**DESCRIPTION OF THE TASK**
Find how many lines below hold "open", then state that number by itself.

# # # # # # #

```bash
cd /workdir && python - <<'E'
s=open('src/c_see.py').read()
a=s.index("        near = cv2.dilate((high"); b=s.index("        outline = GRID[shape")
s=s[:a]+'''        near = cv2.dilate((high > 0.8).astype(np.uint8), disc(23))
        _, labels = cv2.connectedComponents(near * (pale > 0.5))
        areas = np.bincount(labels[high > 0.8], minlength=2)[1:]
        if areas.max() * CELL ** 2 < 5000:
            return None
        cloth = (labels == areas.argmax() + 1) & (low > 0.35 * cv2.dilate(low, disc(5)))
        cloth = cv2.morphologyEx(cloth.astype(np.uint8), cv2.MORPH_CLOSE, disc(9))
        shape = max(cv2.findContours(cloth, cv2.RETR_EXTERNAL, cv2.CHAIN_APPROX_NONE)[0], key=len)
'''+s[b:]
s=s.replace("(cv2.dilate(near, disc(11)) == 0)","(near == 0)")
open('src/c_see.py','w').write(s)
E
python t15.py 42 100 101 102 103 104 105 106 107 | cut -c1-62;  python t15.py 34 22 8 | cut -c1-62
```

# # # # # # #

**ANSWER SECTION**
2